North of these is Martinsal hill, a vast stationary Roman camp, upon a high hill steep to the east, which is seldom observable. I measured it quite round, in company with lord Hertford and lord Winchelsea: it is conspicuous at a great distance, and within sight of all the camps in the country. I take it to haveTAB. XLIV. been made when the Romans were thoroughly possessors of the kingdom, and one of their chief fortresses, whence they might give or receive signals all around, in case of distress, by fire or smoke. On two sides the precipice is dreadfully steep. Lord Winchelsea has a brass Alexander Severus found here; on the reverse, Jupiter fulminans, with PM. TR. P. COS. On the west side, upon the top of the hill, without the camp is a round pit full of good spring water, always to the brim but never overflowing in the driest summers; which at those seasons is of greatest service to the country round, and thousands of cattle are driven every day from a considerable distance to drink there. I am told there is another such upon the top of Chute hill, south east from hence, very high, and no water within some miles of it. So provident has Nature been in subliming, by some unknown powers, the liquid element to these barren heights, that every part of her works should not be without its graces and use. The prospect from Martinsal must needs be exceeding fine. Salisbury steeple, twenty miles off, bears south-west and by west: the port of this camp is north-east.
Martinalia.
I take the name of this hill to come from the merriments among the northern people, called Martinalia, or drinking healths to the memory of St. Martin, practised by our Saxon and Danish ancestors. I doubt not but upon St. Martin’s day, or Martinmass, all the young people in the neighbourhood assembled here,[126] as they do now upon the adjacent St. Ann’s hill upon St. Ann’s day. The true word is Martinsheil, heyl signifying health; and the Germans call a bowl, or drinking-vessel, schale: likewise hali in the Saxon signifies holy; whence our hallow; and the Washeyl bowl at Christmass, full of spiced ale, which they carry about, singing of carols in the streets. Monsieur Keysler speaks of these matters largely in his Antiquitates Septentrionales, p. 358. and that the German gilds, or societies, were obliged to keep drinking festivals to St. Mary, St. Martin, St. Nicholas, &c. p. 487. he says, at a village in tractu Albino, the married women upon St. Martin’s day pay 4 d. to the questor: and the Spring upon this hill still further favoured their ceremonies. So beneficial a bason in heathen times merited divine honours; and the people, not willing to part with a holy-day, blended their rites into christian. The English took the opportunity of the day after this great festival of St. Martin, much observed by the Danes, to commit that universal massacre upon them drunken, which totally extirpated them. This was anno 1002, upon the 13th of November, the feast day of St. Brittius, says Chron. Joann. Alb. Petriburg. on Hock Tuesday, which Spelman says had its denomination thence.

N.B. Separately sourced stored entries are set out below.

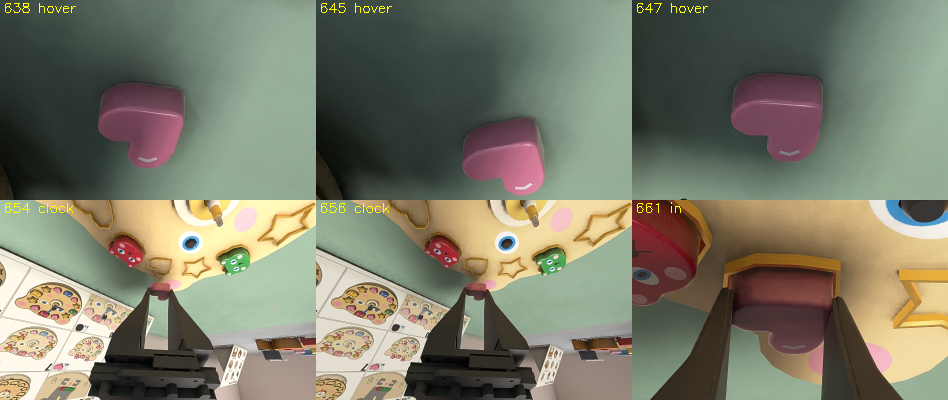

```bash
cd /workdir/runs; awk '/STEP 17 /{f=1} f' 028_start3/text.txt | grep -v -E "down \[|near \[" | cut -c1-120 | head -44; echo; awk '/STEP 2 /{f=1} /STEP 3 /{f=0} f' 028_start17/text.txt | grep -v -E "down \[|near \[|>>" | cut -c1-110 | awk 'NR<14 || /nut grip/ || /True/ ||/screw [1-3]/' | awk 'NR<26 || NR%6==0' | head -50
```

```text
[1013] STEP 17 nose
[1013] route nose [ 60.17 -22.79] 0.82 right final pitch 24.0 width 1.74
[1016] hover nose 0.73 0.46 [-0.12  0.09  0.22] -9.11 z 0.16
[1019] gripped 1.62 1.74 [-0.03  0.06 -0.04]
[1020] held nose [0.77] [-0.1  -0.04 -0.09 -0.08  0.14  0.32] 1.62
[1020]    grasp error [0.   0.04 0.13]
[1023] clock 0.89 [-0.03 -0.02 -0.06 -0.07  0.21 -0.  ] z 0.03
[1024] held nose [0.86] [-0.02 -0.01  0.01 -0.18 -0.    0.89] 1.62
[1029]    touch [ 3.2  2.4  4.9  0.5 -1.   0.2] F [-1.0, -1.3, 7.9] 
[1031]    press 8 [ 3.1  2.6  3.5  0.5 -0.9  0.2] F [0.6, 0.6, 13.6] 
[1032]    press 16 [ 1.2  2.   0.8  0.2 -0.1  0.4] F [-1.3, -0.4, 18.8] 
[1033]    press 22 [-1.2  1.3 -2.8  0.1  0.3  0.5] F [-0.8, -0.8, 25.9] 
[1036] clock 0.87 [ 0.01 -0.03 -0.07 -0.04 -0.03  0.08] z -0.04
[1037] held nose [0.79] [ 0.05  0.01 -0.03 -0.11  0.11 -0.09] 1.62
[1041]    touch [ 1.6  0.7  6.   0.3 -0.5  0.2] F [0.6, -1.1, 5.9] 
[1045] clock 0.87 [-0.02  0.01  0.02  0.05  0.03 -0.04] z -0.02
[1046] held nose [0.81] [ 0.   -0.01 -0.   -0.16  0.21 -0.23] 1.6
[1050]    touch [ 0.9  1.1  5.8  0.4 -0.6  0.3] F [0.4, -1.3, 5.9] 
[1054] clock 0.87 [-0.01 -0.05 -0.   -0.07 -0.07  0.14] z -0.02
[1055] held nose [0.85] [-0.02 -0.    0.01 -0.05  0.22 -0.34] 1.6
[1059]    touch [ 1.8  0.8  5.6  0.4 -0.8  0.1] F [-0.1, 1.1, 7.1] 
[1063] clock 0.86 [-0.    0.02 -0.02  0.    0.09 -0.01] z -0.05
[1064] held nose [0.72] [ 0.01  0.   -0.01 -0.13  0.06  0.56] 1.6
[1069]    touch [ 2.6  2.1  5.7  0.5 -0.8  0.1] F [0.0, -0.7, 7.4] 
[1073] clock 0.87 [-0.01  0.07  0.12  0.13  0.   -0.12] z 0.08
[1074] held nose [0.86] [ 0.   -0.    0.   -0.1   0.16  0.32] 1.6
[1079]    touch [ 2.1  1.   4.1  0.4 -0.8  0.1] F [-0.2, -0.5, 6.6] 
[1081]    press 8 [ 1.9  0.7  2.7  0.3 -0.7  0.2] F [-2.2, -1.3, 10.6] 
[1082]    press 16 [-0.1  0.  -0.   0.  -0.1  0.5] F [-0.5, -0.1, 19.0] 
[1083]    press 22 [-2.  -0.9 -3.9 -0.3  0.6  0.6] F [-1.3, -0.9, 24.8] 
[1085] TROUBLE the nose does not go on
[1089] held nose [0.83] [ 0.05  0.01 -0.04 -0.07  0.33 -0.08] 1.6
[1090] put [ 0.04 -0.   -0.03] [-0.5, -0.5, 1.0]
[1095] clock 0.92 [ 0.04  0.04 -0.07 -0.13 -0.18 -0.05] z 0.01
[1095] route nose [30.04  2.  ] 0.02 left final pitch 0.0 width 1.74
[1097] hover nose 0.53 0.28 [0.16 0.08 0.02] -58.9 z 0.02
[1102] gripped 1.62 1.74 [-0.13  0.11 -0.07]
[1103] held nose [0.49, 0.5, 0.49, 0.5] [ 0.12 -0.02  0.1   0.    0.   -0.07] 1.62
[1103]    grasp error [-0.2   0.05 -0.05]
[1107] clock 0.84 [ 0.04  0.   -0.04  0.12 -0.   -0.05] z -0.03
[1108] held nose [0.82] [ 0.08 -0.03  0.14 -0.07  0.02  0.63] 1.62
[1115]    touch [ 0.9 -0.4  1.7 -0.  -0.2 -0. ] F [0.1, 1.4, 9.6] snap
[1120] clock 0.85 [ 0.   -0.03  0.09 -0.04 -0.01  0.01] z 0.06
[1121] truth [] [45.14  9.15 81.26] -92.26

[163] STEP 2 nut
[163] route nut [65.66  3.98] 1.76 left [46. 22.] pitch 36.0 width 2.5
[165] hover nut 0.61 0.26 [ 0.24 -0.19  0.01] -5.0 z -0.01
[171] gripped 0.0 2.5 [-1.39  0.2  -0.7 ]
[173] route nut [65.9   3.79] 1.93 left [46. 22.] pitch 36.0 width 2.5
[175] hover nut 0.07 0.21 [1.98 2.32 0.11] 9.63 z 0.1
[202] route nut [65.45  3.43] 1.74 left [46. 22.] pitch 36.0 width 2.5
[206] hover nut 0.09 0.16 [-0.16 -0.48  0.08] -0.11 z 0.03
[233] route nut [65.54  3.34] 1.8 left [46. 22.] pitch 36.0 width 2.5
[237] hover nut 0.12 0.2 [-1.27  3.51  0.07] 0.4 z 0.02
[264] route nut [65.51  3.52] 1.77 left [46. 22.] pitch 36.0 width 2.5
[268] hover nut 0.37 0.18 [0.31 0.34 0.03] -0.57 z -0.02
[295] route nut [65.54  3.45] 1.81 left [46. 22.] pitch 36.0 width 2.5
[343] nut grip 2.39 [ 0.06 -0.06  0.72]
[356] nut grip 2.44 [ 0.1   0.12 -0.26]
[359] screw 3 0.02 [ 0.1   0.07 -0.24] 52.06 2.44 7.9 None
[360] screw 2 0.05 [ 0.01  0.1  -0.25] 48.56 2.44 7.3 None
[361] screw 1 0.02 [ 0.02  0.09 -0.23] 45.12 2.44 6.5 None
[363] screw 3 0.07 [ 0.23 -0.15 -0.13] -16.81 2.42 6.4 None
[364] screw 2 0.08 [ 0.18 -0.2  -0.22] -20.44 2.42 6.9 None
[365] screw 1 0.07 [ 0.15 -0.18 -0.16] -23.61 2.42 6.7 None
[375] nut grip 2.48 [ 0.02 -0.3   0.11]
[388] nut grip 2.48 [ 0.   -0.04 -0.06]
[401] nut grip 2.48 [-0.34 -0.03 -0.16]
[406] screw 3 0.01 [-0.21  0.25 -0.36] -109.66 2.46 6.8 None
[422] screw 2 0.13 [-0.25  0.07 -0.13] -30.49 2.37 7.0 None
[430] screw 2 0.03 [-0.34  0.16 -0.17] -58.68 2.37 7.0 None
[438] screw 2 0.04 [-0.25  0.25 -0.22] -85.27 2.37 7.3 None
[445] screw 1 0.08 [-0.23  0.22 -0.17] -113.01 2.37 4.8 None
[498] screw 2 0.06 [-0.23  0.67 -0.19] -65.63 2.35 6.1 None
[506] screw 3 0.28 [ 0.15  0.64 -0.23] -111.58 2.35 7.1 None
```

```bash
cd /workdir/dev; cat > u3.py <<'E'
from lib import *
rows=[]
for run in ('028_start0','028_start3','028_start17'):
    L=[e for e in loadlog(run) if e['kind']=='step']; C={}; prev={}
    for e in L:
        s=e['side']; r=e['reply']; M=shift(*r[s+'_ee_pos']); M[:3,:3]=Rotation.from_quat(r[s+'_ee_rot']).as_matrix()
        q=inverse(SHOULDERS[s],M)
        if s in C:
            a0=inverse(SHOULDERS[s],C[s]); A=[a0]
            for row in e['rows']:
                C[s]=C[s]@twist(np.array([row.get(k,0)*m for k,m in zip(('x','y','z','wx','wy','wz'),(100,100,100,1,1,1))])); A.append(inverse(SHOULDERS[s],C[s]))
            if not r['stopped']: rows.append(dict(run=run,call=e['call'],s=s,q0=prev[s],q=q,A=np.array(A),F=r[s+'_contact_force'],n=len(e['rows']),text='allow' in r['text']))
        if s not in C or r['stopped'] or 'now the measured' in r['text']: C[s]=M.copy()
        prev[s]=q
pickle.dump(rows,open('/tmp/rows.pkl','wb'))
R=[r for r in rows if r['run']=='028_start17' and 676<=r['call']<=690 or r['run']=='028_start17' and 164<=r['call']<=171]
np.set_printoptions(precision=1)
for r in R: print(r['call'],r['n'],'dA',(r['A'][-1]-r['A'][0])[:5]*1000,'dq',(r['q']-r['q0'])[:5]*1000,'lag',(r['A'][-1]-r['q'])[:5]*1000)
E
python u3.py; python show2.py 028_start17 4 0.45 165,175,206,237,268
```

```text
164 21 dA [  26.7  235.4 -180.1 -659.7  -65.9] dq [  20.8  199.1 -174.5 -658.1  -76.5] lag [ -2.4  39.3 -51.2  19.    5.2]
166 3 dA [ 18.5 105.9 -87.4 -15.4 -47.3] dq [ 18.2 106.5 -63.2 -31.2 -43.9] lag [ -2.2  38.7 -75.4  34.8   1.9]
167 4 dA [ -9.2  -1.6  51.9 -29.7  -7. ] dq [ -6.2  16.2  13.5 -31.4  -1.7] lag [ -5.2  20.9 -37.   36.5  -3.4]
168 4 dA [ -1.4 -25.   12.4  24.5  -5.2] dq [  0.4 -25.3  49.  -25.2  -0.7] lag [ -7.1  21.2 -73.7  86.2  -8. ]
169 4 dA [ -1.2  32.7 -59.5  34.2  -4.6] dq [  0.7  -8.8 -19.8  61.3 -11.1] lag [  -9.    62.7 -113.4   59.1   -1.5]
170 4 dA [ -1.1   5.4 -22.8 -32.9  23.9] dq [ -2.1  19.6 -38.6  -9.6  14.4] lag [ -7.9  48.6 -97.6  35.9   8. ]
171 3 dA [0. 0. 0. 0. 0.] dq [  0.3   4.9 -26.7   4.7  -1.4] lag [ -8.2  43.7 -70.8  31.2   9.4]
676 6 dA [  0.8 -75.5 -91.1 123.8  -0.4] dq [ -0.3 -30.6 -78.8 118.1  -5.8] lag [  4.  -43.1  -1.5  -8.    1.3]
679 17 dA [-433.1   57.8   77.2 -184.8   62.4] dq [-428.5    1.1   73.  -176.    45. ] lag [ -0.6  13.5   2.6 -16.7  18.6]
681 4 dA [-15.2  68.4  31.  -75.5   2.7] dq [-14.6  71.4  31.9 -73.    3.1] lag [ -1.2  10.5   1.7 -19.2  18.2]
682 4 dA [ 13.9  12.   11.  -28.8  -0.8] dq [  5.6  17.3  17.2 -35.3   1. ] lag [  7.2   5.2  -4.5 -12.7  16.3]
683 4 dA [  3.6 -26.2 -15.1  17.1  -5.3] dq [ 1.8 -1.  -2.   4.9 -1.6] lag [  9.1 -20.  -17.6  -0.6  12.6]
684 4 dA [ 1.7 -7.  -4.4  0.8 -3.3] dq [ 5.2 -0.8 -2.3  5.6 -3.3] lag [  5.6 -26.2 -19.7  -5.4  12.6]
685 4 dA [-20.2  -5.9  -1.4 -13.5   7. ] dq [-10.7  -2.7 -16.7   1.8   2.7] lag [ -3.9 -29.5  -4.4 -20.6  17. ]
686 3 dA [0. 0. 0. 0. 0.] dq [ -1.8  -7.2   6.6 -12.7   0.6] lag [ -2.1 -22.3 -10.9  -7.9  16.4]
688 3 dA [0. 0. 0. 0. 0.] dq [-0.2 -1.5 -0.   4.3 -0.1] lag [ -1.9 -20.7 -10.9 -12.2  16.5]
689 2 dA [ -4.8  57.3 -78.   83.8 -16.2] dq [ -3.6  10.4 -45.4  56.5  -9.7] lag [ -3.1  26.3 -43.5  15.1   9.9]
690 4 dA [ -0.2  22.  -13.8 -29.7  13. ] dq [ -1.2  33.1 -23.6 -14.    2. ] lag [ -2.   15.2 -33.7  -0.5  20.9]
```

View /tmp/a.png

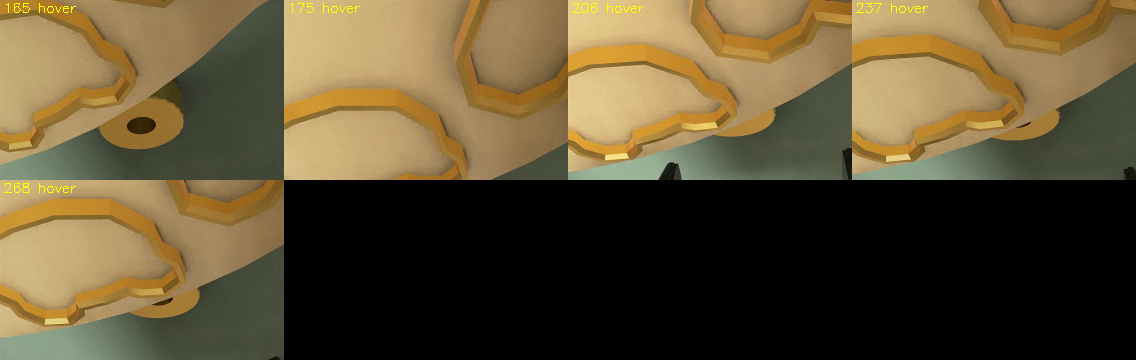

In the fields about Chute are bones dug up very plentifully, in a place called Blood-field especially: they likewise found there a stone coffin with a skeleton inclosed, and an arrow or spear-head of brass, as described to me: there was a horse found buried about three yards from the body. Whether this was Roman or British, I cannot affirm: I am inclinable to think the latter: but it seems that a battle was fought here between them.
Barbury. Ro. camp.
Full north from hence, upon the Barbury hills, the next ridge overlooking the north part of Wiltshire, is another camp, called Barbury, in the parish of Ogburn St. George. The noble lords late mentioned assisted in measuring it: it is double ditched quite round, the inner very deep, and rampart high, of a circular form; an entrance upon the east, and another on the west diameter, which is 2000 Roman foot long: at the west the inmost rampire retires inwards a little, to make a port with jambs: eastward the outer ditch turns round with a semi-circular sweep, leaving two passages through it obliquely to the main entrance, like our modern half-moons: both these methods I have often seen practised.[127] This mighty camp stands on one of the western eminences of this ridge, running east and west; very steep to the north and west, separating the high ground or downs from the fertile country below, which belonged to the Dobuni, and lies under the eye like a map, as far as the Welsh hills beyond the Severn; whose lovely prospect would naturally animate the Britons in its defence, as the Romans in its conquest: it is indeed a fine scene of woods, towns, pastures, rivers and valleys. A little beyond, upon the same ridge, is Badbury.Badbury camp; and the whole is well planted with stout camps and frequent, the eye-sore and terror of the plain: hence you see Martinsal camp and many more.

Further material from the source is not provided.